By doing this it's possible to make much more material more rapidly and more price efficiently. This process could make mass amounts of material, as compared to merely the thin single-layer method in which it is generally grown.
Freeing the material from the wafer additionally opens the possibility of flexible, thin-film electronics produced with gallium arsenide or some other high-speed semiconductors. To make units which may conform but still keep higher efficiency, that is considerable.
In a document shared on-line May twenty in the magazine
Nature,
the group details its procedures and shows three kinds of products making use of gallium arsenide chips made in multilayer stacks: light units, high-speed transistors and solar cells. The authors also offer a comprehensive cost evaluation.
Another advantage of the multilayer method is the release from area constraints, particularly important for photo voltaic cells. As the levels are removed from the stack, they can be laid out side-by-side on an additional substrate in order to create a much larger surface area, whereas the typical single-layer procedure confines area to the size of the wafer.

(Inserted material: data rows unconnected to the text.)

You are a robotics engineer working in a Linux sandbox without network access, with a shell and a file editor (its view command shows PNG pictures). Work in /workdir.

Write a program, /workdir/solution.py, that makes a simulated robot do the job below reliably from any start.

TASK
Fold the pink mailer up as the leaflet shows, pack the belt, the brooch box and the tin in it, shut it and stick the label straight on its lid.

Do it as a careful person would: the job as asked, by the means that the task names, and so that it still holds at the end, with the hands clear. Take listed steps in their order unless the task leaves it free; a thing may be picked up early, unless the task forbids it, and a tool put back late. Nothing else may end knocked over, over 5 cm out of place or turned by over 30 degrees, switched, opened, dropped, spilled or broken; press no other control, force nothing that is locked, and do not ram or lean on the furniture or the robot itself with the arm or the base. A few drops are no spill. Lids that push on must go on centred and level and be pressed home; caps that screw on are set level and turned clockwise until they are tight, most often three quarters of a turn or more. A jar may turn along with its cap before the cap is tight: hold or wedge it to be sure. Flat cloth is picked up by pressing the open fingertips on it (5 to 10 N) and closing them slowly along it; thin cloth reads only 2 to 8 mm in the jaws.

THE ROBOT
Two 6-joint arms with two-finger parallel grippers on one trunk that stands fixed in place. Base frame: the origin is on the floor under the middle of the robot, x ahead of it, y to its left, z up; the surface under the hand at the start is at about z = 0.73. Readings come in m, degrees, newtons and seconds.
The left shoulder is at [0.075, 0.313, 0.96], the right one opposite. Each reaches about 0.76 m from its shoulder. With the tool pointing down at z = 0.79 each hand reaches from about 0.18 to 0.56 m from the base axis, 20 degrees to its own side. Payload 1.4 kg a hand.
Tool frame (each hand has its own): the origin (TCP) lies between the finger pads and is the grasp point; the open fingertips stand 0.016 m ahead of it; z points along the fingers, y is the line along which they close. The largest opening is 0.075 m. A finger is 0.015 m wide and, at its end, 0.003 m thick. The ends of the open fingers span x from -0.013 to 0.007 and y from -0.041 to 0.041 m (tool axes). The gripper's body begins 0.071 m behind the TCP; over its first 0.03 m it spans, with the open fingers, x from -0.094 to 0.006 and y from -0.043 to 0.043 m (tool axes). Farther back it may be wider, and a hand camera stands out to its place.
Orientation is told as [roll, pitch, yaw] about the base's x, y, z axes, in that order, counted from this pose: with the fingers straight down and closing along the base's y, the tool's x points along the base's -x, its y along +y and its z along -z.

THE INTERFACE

For solar panels, you need big area coverage to get as much sunshine as achievable. In an extreme situation we could develop enough layers to have 10 times the area of the traditional.
Next, the group plans to explore more prospective product applications and other semiconductor materials that could adapt to multilayer growth.
About the Writer
Shannon Combs writes for the residential solar power manufacturers web log, her personal hobby weblog centered on tips to help home owners to save energy with solar power.